Cornufer guppyi
- Conservation status: Least Concern (IUCN 3.1)

Scientific classification
- Kingdom: Animalia
- Phylum: Chordata
- Class: Amphibia
- Order: Anura
- Family: Ceratobatrachidae
- Genus: Cornufer
- Subgenus: Cornufer (Discodeles)
- Species: C. guppyi
- Binomial name: Cornufer guppyi (Boulenger, 1884)
- Synonyms: Rana guppyi Boulenger, 1884 Discodeles guppyi Boulenger, 1884

= Cornufer guppyi =

- Genus: Cornufer
- Species: guppyi
- Authority: (Boulenger, 1884)
- Conservation status: LC
- Synonyms: Rana guppyi Boulenger, 1884 Discodeles guppyi Boulenger, 1884

Species of frog

Cornufer guppyi (common name: Shortland Island webbed frog or giant webbed frog) is a species of frog in the family Ceratobatrachidae. The species is named after British surgeon Henry B. Guppy who collected the holotype from the Shortland Islands. It is found in New Britain Island (Papua New Guinea) and in the Solomon Islands archipelago, where it is widespread, though it is missing from Makira island (San Cristobal).

==Taxonomy==
Cornufer guppyi is the type species and the sole representative of the subgenus Discodeles (formerly recognized as a genus).

==Description==
Cornufer guppyi is a large species of frog, with females growing as large as 250 mm in snout–vent length and a weight of 1 kg. The snout is rounded. The tympanum is round. The fingers and toes have moderately expanded terminal discs. The toes are fully webbed. The legs are long. Males have external vocal sacs. Preserved specimens show variable colouration, from light tan/almost white to greyish to dark reddish brown, with various darker brown or blackish brown marbling or blotching. The venter is light tan or whitish, often with some brown blotches or speckles.

==Human interaction==
Humans mostly use C. guppyi for food purposes, and it is tracked down by listening to its calls during rain, with March being said to be the best time to find it. A whistle is sometimes used to find this frog because it will respond to the noise, and it is said that snapping a twig will fool the frog into thinking one of its legs has been broken. The frog C. guppyi is considered to be a sign of soil fertility if seen in a garden, and the tribes who hold this belief do not typically eat it. Its bones are also sometimes ground up and applied to the skin to treat snake or centipede bites.
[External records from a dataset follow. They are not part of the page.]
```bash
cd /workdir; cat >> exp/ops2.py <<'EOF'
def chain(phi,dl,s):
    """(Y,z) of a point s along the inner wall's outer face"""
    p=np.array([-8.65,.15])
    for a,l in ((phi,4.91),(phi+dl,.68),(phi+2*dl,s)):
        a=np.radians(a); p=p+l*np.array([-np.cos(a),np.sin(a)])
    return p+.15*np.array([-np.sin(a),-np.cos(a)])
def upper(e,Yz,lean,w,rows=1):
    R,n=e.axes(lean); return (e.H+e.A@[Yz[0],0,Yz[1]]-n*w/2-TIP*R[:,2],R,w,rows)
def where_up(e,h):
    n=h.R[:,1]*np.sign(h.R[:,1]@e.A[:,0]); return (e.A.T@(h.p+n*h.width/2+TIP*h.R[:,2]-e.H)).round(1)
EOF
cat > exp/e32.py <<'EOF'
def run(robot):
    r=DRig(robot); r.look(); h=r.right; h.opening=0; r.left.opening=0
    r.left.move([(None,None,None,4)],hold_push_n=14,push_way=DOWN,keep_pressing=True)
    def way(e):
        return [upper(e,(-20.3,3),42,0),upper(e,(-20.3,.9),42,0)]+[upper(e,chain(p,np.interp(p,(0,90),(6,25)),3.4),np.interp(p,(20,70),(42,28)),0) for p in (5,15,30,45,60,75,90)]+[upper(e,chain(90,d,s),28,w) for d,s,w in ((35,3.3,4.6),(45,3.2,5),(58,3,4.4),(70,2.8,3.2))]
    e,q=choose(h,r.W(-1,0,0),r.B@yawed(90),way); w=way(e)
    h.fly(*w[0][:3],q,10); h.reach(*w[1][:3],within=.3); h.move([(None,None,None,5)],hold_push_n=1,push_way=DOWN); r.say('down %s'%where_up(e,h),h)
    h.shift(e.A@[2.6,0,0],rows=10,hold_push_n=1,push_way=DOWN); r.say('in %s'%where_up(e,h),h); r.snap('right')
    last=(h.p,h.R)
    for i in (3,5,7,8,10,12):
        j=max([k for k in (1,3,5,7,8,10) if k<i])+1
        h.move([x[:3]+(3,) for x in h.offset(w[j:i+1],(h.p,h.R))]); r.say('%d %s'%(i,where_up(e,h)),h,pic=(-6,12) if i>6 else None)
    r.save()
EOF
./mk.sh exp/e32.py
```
==Habitat and conservation==
Cornufer guppyi is a common species. It inhabits streams and small rivers in lowland rainforests up to elevations of 700 m above sea level. It also tolerates some habitat degradation and can be found in rural gardens and degraded forests. It is also known from caves. It can be locally impacted by habitat loss caused by logging, and by collection for human consumption and pet trade. It is also eaten by domestic dogs and cats.